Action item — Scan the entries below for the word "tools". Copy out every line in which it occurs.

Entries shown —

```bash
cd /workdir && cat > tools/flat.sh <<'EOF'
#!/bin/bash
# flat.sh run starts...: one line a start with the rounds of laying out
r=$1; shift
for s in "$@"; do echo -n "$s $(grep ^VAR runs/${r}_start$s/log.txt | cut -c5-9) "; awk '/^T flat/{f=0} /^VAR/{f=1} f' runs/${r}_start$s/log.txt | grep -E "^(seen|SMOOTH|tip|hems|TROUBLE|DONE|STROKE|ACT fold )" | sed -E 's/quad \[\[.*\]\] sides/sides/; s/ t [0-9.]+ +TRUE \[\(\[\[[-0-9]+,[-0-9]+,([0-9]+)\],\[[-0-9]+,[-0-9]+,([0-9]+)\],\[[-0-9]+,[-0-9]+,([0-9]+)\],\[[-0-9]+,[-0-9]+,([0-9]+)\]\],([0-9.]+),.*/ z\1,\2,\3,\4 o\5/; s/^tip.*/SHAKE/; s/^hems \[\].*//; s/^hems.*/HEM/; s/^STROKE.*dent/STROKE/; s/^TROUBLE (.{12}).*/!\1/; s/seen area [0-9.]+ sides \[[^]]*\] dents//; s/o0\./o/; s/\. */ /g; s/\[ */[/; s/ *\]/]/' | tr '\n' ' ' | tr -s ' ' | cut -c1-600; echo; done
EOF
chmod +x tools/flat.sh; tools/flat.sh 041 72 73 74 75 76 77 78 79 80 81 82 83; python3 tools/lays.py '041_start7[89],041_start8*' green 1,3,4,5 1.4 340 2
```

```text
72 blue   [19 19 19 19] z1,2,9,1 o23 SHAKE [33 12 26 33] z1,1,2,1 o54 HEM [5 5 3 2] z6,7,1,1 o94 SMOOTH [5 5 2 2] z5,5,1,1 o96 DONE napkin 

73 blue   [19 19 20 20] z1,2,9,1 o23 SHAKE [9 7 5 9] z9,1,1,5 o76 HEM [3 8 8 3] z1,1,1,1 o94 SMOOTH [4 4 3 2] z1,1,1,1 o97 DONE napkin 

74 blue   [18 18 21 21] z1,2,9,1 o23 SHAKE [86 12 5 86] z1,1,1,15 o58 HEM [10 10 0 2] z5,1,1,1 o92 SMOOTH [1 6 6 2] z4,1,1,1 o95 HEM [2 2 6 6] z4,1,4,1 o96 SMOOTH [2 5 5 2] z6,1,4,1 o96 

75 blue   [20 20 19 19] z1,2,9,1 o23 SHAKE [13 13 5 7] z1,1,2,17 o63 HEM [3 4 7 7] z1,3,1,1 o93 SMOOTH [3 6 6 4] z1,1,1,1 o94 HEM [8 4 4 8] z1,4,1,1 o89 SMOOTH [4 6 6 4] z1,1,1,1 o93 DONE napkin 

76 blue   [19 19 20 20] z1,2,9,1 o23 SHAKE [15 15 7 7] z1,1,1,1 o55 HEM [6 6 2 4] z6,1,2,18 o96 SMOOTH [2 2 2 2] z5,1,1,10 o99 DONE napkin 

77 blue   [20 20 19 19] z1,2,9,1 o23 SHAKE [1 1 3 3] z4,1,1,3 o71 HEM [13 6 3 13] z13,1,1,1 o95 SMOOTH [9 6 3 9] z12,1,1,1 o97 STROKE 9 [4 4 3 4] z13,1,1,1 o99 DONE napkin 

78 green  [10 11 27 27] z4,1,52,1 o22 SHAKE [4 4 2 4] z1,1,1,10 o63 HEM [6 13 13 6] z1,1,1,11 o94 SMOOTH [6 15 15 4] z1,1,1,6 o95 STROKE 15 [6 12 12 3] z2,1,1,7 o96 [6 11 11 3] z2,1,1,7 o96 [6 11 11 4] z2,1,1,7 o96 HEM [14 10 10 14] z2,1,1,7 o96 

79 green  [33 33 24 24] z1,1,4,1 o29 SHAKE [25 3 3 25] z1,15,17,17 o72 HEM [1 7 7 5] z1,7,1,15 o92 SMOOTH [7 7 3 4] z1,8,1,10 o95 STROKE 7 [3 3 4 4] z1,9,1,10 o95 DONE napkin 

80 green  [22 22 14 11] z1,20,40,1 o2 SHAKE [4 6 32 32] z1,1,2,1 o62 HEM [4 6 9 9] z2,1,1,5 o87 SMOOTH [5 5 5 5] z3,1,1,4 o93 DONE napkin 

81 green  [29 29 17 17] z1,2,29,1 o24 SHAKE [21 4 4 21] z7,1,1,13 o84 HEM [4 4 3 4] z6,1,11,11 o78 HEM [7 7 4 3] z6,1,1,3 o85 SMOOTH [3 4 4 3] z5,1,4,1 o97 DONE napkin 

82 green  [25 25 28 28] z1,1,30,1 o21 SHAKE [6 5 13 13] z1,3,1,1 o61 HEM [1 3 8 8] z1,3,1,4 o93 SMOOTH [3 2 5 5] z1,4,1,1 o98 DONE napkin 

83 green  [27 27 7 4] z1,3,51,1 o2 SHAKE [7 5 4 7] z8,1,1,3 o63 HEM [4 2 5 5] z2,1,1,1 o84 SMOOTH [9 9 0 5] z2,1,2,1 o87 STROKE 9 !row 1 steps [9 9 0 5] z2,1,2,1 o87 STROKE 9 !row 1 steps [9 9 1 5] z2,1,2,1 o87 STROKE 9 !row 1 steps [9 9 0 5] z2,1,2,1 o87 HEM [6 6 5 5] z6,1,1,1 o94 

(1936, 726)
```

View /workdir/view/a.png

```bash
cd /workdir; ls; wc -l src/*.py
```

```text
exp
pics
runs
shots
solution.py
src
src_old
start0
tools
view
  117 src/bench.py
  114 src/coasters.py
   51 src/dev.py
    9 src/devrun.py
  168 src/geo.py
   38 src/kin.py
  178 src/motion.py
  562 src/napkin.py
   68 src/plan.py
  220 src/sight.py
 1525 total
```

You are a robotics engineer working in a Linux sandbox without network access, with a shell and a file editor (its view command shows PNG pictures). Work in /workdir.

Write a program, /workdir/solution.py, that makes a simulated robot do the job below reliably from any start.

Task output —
cd /workdir && cat > tools/flat.sh <<'EOF'
chmod +x tools/flat.sh; tools/flat.sh 041 72 73 74 75 76 77 78 79 80 81 82 83; python3 tools/lays.py '041_start7[89],041_start8*' green 1,3,4,5 1.4 340 2
tools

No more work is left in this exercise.